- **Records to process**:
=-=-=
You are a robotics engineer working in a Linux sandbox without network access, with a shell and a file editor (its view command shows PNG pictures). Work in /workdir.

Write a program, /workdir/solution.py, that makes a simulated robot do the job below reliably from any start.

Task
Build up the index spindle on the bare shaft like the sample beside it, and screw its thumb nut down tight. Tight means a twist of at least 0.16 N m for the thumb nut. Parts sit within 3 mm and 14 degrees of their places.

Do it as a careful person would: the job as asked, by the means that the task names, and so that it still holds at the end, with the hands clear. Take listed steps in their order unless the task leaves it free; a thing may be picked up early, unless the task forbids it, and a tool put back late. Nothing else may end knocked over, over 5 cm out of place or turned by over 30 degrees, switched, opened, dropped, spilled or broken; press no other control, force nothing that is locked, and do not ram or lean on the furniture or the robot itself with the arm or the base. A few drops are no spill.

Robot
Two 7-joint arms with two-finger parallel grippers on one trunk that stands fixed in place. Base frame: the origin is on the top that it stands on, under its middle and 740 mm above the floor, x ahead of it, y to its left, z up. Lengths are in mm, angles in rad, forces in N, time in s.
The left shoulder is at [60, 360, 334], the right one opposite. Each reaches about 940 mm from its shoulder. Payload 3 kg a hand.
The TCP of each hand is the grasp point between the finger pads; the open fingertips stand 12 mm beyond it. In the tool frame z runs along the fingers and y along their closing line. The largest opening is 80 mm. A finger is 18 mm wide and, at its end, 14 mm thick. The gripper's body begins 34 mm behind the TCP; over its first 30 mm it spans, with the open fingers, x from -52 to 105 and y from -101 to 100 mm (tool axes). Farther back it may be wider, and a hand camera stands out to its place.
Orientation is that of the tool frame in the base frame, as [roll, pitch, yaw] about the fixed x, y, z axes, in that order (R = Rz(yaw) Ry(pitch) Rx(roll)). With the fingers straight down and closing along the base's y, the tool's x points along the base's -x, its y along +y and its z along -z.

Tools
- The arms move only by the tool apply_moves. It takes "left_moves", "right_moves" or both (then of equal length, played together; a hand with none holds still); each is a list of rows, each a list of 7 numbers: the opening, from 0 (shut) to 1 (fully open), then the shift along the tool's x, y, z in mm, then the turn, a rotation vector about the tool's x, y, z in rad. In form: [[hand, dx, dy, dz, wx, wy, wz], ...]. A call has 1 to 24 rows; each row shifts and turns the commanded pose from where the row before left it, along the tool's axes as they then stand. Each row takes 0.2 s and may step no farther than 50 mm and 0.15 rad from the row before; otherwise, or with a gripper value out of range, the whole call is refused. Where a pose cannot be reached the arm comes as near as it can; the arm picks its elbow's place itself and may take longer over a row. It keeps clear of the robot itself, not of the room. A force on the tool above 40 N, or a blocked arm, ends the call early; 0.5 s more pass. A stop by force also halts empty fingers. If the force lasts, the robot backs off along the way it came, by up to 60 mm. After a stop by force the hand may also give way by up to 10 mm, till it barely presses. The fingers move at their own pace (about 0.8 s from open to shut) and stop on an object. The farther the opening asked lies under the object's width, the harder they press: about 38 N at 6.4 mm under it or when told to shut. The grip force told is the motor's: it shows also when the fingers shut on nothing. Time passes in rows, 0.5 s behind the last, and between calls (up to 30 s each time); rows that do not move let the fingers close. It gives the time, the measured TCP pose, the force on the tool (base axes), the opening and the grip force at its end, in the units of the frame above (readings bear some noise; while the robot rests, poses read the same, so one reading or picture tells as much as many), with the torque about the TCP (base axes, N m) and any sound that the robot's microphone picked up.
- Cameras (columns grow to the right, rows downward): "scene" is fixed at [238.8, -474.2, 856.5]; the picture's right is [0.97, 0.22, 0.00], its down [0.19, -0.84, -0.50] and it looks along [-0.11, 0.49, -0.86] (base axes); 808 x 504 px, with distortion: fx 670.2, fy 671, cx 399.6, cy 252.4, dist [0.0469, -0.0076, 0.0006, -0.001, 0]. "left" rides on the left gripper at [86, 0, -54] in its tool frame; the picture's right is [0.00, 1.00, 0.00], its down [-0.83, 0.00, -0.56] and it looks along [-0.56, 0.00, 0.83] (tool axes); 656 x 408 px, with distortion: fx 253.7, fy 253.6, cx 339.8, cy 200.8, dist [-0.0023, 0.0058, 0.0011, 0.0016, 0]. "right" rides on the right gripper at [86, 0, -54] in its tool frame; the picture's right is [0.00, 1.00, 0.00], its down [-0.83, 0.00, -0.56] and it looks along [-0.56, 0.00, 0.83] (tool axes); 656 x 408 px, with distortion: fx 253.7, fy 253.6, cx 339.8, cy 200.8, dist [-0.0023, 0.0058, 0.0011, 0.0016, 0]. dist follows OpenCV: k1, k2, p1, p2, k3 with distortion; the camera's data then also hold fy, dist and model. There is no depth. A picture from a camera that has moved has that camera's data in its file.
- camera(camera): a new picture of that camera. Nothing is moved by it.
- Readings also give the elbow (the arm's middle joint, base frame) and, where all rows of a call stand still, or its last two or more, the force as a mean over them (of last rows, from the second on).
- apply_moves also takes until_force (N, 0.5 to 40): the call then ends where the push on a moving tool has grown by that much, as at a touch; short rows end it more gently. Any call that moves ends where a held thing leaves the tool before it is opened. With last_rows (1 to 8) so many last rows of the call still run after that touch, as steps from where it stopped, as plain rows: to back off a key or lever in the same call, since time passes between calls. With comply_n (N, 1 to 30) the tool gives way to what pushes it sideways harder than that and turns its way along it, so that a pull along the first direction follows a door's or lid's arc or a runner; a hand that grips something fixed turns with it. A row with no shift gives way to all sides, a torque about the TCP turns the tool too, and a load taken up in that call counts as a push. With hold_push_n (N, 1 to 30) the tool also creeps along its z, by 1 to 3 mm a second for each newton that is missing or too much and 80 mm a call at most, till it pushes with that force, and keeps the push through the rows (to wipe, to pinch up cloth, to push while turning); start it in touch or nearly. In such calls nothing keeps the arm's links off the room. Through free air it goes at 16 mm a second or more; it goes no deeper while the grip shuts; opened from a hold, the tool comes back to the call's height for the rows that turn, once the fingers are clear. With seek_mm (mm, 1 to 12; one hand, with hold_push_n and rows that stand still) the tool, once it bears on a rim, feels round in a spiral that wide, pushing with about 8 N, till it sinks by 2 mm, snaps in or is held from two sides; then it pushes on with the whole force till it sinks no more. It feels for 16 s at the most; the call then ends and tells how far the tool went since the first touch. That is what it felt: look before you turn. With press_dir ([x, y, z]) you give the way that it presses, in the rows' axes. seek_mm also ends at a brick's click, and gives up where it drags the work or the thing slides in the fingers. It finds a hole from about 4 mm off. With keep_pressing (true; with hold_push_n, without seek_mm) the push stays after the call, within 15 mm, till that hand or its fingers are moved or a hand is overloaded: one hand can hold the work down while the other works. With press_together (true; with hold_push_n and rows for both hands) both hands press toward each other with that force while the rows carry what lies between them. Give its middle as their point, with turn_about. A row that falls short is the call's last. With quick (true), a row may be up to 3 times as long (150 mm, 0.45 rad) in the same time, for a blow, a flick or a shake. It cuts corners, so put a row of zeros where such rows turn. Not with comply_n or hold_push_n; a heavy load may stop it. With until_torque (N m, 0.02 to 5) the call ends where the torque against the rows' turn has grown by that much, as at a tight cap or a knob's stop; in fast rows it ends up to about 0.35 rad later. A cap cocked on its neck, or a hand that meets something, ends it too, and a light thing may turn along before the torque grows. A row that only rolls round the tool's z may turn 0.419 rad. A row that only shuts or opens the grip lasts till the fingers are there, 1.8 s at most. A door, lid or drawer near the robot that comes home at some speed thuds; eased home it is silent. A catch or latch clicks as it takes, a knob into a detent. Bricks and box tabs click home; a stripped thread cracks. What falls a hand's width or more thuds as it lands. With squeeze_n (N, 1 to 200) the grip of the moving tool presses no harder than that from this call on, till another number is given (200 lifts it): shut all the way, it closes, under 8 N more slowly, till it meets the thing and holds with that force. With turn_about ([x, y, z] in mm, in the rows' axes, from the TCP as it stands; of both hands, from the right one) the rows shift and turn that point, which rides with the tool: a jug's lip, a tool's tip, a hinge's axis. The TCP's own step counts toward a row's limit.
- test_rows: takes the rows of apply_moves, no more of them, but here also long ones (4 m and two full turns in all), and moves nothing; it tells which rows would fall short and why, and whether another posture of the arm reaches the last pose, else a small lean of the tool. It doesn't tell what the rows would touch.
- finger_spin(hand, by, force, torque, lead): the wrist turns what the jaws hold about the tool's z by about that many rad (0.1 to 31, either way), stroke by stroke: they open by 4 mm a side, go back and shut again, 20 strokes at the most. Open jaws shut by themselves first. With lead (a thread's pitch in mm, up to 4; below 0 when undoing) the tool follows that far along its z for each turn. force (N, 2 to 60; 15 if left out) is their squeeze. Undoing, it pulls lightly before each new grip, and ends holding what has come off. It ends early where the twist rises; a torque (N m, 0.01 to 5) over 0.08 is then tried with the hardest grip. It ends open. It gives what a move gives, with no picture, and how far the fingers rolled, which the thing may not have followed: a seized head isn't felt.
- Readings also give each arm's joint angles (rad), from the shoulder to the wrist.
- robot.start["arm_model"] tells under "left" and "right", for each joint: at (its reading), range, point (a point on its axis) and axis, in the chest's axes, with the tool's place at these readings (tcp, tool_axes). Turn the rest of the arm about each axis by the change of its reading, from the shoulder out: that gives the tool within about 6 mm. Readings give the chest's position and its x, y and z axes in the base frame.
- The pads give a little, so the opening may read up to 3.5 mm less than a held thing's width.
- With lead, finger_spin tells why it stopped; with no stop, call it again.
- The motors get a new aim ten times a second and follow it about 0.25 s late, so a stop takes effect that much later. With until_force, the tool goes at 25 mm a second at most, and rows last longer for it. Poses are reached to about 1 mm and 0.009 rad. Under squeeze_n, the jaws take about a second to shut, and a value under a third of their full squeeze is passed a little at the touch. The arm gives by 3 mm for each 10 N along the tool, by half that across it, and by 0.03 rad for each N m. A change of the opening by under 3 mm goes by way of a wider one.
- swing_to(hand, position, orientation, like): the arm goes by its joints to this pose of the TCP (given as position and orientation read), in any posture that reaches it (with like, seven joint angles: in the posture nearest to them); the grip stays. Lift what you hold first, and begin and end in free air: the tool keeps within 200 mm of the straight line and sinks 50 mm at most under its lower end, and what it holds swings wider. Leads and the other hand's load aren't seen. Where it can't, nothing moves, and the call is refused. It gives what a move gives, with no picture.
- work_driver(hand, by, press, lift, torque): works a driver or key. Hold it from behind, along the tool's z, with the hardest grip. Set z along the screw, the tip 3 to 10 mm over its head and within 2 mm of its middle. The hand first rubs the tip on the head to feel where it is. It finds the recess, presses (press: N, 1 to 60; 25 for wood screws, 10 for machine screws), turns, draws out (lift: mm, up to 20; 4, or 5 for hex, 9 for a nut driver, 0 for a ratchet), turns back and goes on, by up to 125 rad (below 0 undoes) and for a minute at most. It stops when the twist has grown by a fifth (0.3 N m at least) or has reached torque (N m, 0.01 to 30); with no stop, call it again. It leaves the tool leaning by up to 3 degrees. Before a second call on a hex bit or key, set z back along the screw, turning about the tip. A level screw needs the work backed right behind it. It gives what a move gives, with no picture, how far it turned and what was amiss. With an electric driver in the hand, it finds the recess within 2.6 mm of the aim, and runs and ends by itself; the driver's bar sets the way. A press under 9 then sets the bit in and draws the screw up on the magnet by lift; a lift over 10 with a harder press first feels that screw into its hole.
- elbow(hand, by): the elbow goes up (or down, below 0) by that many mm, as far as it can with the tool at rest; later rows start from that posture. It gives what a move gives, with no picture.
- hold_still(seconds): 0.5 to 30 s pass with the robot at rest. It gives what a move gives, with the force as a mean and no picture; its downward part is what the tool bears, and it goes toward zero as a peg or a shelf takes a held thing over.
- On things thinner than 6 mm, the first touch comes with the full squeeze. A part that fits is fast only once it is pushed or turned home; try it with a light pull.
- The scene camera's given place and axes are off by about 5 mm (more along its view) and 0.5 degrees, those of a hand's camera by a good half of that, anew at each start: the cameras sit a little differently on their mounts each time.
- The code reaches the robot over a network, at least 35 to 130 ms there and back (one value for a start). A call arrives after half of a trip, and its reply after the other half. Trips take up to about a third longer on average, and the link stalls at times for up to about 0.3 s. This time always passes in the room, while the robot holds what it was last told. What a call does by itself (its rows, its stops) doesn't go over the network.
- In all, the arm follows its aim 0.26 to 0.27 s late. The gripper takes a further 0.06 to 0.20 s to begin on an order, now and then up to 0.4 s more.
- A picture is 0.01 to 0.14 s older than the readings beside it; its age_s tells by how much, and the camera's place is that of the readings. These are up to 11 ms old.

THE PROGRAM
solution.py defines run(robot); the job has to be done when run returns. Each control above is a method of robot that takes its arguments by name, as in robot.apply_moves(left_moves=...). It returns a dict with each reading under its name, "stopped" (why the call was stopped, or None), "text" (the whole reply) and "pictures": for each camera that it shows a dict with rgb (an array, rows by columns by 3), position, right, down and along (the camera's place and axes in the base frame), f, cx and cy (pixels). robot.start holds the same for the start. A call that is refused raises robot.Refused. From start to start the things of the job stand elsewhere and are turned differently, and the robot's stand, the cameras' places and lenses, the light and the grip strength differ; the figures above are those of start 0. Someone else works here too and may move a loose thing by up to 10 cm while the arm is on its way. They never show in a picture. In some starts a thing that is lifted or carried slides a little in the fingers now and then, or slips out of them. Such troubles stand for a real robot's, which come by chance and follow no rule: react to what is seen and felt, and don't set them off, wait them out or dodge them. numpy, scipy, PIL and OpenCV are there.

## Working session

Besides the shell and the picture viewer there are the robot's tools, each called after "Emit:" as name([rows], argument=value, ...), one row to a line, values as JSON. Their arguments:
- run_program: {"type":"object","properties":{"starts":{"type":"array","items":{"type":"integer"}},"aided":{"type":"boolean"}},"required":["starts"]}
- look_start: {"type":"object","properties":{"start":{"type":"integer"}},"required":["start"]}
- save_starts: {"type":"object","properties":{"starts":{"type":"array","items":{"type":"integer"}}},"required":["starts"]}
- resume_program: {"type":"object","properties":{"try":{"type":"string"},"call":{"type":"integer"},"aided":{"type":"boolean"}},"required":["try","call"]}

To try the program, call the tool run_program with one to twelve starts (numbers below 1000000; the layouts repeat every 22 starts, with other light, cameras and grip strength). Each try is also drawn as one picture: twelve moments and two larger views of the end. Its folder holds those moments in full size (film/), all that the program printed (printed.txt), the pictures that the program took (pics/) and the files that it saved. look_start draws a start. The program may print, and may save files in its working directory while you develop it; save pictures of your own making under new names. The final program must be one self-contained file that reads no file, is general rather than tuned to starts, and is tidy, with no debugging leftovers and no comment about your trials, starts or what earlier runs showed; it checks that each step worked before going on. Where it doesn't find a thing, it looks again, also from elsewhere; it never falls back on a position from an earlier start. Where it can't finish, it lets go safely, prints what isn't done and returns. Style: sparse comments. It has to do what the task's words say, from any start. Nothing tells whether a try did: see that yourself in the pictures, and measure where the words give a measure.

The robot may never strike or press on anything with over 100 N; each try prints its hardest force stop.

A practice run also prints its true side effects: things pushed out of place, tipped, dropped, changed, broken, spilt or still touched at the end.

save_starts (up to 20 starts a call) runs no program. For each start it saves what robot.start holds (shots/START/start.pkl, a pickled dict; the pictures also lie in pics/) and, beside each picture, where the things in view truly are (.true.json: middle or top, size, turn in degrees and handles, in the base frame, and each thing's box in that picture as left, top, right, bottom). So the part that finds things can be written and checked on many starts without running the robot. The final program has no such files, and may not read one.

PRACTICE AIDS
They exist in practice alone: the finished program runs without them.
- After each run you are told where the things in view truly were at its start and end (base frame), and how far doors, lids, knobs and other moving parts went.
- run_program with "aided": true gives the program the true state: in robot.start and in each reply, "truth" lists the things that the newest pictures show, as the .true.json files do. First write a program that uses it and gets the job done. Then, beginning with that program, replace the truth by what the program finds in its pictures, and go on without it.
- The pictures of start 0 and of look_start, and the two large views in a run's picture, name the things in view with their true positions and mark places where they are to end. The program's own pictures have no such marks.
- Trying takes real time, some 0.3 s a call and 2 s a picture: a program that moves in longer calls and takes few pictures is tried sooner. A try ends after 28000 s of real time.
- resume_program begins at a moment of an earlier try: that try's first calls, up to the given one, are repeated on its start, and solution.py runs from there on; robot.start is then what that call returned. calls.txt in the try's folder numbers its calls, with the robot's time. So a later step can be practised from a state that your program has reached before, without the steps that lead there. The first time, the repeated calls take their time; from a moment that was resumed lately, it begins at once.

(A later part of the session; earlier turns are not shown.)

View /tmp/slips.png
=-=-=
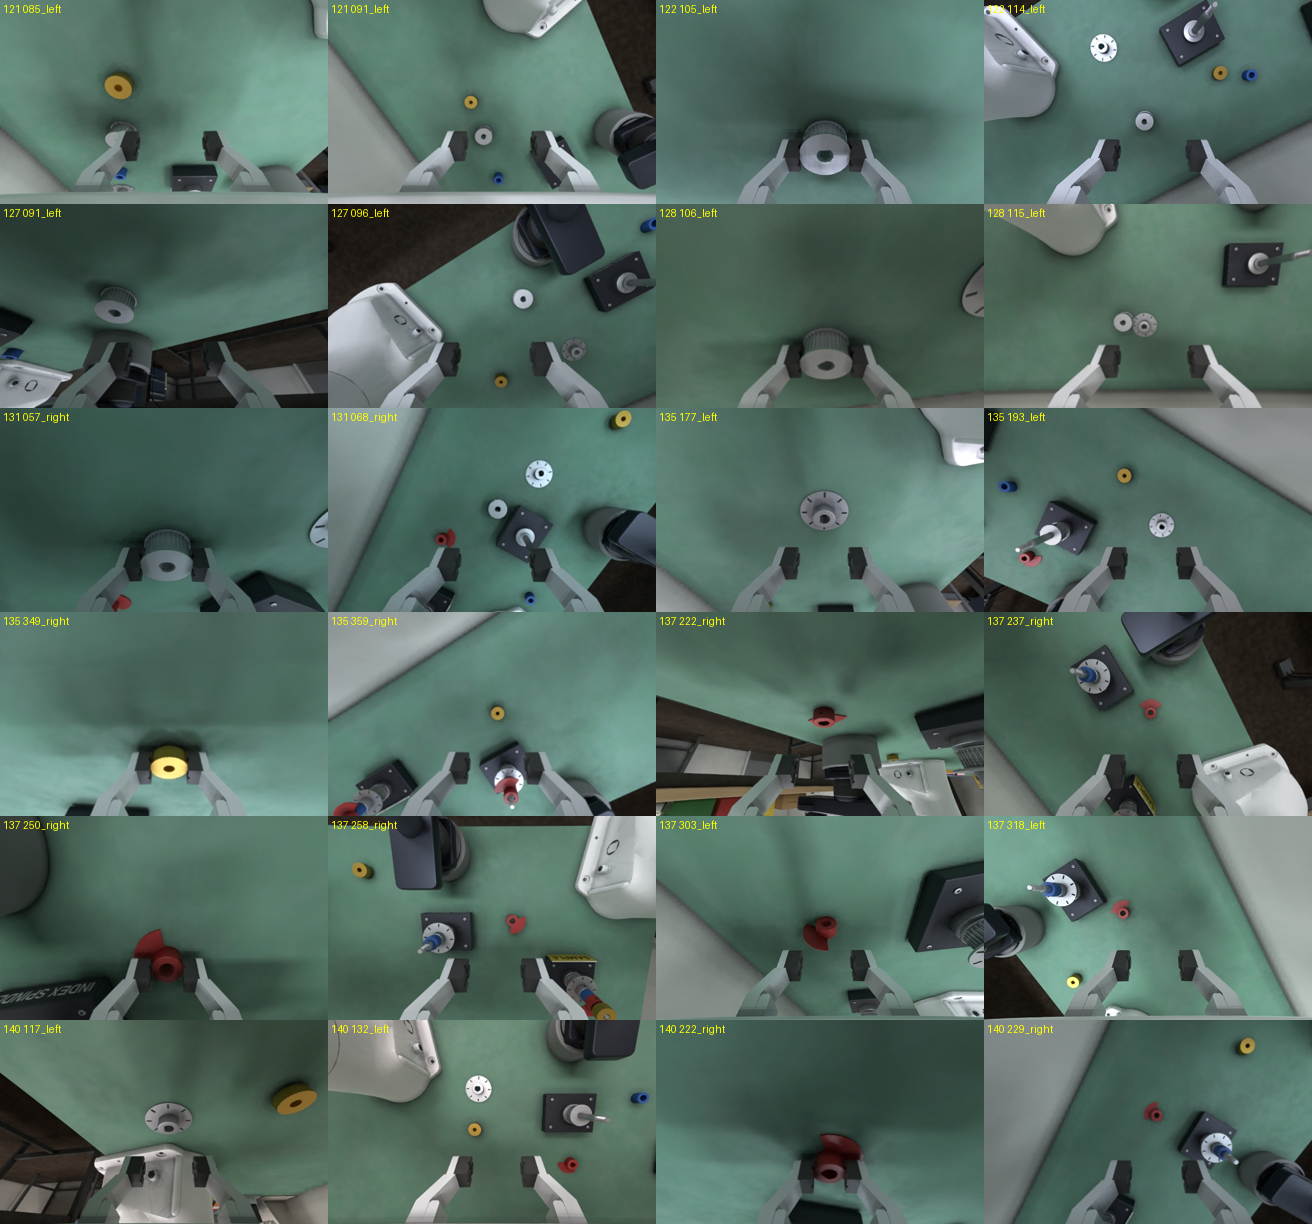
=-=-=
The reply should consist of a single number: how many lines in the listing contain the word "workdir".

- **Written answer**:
2